看著這樣的他,程念初的心比玻璃陷入肉里還要疼痛。
她低下頭,自我嘲諷般冷笑一聲,而後道,「你真是殘忍啊,周時安。」
周時安抿著的唇,在聽到這話後,才翕動。
他說,「何必做這種傷害自己的事情,念初,沒必要這麼做,真的。」
他的聲音淡淡的,沒有一點感情色彩。
程念初掀起眼眸。
猩紅的眸子裡滿是淚水。
再次說話的時候,她的語氣猶如在怒吼一樣,「你為什麼要這麼做?為什麼要利用我,為什麼對我的態度會轉變得這麼快。」
明明她剛回來的時候,他不是這樣子的。
他對她的一切,都很上心。
對她家裡的事情,也費盡心思幫忙。
她可以像以前那樣對他為所欲為,可以在他面前趾高氣昂。
從那件事後,他就變了。
可她明明為了他才被欺辱的阿。
至少呈現在周時安面前的真相是這樣的。
周時安還是跟大部分男人一樣,對一個失去貞潔的女人失去了愛意。
程念初陷入到自己的想像中無法自拔。
倏地,周時安的聲音再度傳來,「念初,變的那個人是你,你做的那些事情,我一直在等你坦白,給你機會,但是,你卻把我當成傻子那樣玩耍,有意義麼?你是不是覺得就你最聰明,最可憐。」
說這話的時候,他的語氣很冰冷。
程念初依舊是那副憤恨的模樣。
她冷笑道,「你說的話,我全部都聽不懂,周時安,為了甩掉我,你真是用心良苦阿。」
最後幾個字兒,她故意加重語氣。
結果,她話音剛落,周時安就站了起來。
他低下頭,居高臨下看著程念初,一字一句道,「你還不願說實話,那就沒有談的必要。」
說完,他邁開步伐,直接離開。
程念初見狀,心慌了。
她趕緊起身追過去,哪怕腳底傳來鑽心的痛她都完全不在乎。
只是,她剛跑出去兩步就跌倒了。
「嘭--」地一聲,還有她突然而來的痛哭聲。
周時安還是心軟了。
他停下腳步,轉身,然後走了過去,蹲下身,把狼狽痛哭的女人扶了起來。
又吩咐傭人拿來醫藥箱。
看著她腳底的血,實在觸目驚心。
周時安想了想,還是打了個電話出去,把家庭醫生叫過來。
被帶回沙發的程念出看著他的一舉一動。
心中湧起一股愉悅的感覺。
醫生很快就過來了。
處理傷口的過程,很疼,但是她愣是哼都沒哼一聲。
等到包紮好了。
醫生離開後,她才抬起頭來,看向坐在原來位置上的周時安。
兩人的目光撞到一起。
程念初抿了抿唇,說,「你還是關心我的。

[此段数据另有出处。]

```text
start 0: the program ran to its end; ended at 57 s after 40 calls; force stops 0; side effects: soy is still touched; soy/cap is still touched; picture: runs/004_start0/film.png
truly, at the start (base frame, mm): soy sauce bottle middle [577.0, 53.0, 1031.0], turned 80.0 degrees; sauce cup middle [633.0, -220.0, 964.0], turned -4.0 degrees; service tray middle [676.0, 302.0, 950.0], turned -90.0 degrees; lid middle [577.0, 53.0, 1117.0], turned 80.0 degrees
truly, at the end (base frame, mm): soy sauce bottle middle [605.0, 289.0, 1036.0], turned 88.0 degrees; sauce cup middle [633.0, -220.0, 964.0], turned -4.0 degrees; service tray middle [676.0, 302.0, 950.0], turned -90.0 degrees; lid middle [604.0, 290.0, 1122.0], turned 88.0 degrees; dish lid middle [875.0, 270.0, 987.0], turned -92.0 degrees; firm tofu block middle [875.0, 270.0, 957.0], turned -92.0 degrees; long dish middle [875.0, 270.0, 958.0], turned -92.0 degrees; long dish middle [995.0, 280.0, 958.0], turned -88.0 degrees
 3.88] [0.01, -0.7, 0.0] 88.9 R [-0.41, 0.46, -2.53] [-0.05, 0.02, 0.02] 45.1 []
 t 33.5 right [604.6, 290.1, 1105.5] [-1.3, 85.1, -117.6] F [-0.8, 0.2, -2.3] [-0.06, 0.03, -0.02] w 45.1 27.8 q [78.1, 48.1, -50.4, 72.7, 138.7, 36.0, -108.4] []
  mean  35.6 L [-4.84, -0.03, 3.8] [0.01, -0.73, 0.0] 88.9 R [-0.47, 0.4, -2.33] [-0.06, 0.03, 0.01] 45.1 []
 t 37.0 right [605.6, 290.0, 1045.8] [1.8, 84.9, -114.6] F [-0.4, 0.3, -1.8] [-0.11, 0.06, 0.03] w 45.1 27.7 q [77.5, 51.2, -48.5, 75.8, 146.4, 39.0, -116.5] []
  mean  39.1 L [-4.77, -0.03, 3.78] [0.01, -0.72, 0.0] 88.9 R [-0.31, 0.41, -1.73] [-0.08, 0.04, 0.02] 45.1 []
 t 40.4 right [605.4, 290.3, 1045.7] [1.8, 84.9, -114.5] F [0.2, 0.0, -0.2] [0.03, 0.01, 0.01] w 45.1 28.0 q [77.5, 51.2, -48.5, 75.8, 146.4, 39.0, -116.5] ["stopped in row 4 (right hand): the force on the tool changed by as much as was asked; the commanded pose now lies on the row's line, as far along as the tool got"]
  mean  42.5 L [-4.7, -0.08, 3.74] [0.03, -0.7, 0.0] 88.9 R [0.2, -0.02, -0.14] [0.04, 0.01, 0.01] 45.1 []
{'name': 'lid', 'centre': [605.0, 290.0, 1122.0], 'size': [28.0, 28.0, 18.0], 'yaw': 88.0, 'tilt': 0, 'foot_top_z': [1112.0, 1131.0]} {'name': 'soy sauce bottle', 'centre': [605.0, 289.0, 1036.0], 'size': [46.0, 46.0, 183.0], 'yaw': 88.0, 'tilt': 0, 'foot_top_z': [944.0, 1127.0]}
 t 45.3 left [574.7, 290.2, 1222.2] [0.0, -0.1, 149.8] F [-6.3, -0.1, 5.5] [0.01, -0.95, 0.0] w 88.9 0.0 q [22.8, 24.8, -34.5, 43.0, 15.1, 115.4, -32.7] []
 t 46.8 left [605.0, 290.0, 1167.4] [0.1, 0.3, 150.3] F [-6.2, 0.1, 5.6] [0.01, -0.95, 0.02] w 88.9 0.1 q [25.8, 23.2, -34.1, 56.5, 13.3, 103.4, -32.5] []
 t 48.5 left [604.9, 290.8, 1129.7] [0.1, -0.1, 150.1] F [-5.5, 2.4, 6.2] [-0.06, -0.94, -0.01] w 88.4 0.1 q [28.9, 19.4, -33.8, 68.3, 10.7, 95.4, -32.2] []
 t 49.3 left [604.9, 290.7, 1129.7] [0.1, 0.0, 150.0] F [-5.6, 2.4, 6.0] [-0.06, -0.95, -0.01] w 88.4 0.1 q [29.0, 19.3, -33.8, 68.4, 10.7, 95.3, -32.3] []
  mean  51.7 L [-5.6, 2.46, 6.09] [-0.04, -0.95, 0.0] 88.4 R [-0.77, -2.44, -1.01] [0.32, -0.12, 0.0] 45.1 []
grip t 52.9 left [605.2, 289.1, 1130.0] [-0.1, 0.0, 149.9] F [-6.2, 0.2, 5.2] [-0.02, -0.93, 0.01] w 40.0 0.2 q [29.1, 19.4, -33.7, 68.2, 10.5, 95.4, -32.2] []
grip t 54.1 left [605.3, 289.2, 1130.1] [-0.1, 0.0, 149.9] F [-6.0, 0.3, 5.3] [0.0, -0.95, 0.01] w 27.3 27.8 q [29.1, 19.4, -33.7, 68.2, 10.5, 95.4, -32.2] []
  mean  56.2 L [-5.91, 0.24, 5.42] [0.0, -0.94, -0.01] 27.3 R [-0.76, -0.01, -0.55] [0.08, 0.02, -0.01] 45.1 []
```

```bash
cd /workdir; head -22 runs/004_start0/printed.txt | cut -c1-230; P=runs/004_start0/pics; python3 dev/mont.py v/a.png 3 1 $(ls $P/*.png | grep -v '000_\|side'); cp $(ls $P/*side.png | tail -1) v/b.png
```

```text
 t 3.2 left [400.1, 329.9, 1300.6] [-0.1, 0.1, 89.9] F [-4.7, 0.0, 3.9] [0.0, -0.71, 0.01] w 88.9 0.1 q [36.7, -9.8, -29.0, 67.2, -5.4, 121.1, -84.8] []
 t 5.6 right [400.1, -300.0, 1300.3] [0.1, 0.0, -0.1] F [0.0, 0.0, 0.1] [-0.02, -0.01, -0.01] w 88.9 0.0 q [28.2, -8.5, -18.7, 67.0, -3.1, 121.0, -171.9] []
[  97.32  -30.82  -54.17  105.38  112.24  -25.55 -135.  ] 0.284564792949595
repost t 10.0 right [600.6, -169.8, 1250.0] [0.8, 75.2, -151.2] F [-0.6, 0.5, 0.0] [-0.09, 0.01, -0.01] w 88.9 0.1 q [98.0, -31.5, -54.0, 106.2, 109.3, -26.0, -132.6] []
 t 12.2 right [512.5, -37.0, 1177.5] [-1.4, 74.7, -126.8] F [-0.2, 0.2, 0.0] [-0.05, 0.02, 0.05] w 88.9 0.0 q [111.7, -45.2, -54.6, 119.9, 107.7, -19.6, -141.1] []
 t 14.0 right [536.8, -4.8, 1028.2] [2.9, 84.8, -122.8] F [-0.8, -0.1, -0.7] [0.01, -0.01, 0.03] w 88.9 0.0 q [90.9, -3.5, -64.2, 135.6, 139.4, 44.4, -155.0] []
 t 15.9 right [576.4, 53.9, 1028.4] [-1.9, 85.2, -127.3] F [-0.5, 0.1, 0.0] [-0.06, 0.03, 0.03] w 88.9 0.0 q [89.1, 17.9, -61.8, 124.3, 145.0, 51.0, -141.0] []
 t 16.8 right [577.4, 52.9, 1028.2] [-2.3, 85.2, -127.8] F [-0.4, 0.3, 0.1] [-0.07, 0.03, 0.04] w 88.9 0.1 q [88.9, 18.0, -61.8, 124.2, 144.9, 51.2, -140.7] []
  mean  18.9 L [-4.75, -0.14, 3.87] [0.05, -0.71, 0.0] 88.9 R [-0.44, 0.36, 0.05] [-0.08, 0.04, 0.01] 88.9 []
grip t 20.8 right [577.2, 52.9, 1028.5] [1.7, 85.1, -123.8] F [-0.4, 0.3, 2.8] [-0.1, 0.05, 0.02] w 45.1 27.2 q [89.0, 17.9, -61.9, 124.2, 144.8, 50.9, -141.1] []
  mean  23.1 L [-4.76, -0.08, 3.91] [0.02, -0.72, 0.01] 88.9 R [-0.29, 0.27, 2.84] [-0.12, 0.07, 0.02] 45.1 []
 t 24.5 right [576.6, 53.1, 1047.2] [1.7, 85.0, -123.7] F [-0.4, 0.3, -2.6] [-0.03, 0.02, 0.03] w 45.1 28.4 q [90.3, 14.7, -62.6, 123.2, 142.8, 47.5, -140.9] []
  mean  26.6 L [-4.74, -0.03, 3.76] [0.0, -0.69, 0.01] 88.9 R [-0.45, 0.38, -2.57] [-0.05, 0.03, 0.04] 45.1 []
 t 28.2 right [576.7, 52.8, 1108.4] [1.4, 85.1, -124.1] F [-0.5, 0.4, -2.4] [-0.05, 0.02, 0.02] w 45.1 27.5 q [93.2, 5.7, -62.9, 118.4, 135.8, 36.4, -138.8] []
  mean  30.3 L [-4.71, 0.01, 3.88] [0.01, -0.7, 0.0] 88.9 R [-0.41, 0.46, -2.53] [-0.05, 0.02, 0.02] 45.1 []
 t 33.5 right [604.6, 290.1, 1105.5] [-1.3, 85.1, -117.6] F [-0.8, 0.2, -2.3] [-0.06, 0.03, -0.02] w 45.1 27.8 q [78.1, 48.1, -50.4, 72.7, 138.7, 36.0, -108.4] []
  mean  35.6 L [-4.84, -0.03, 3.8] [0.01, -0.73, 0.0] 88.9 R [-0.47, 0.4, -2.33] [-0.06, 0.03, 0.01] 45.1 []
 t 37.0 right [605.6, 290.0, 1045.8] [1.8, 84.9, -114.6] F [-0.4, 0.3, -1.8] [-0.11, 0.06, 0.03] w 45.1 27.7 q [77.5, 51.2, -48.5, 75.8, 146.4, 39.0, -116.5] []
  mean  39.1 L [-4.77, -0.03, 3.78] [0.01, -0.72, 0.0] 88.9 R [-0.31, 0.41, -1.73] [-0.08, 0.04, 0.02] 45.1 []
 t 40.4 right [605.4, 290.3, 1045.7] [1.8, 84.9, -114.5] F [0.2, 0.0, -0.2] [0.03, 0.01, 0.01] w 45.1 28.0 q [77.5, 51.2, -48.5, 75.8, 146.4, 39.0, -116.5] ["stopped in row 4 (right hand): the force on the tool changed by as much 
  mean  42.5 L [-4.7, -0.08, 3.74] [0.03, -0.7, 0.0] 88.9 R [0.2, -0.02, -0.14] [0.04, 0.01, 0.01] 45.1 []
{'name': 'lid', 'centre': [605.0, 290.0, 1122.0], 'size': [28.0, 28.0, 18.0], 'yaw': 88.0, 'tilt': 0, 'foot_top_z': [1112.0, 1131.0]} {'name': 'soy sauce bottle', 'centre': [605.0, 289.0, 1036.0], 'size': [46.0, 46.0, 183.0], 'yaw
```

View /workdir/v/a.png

」
周時安輕緩一笑,道,「你自我感覺太良好了。」
程念初不以為然,「是麼?可是我所認識的周時安可不是什麼有同情心的人,如果換了一個無關緊要的人在你面前這樣子,你只會無視。」
如此的對話,兩人似乎又回到重逢時的狀態。
至少,程念初是這麼認為的。
周時安還是那副運籌帷幄又漫不經心的樣子。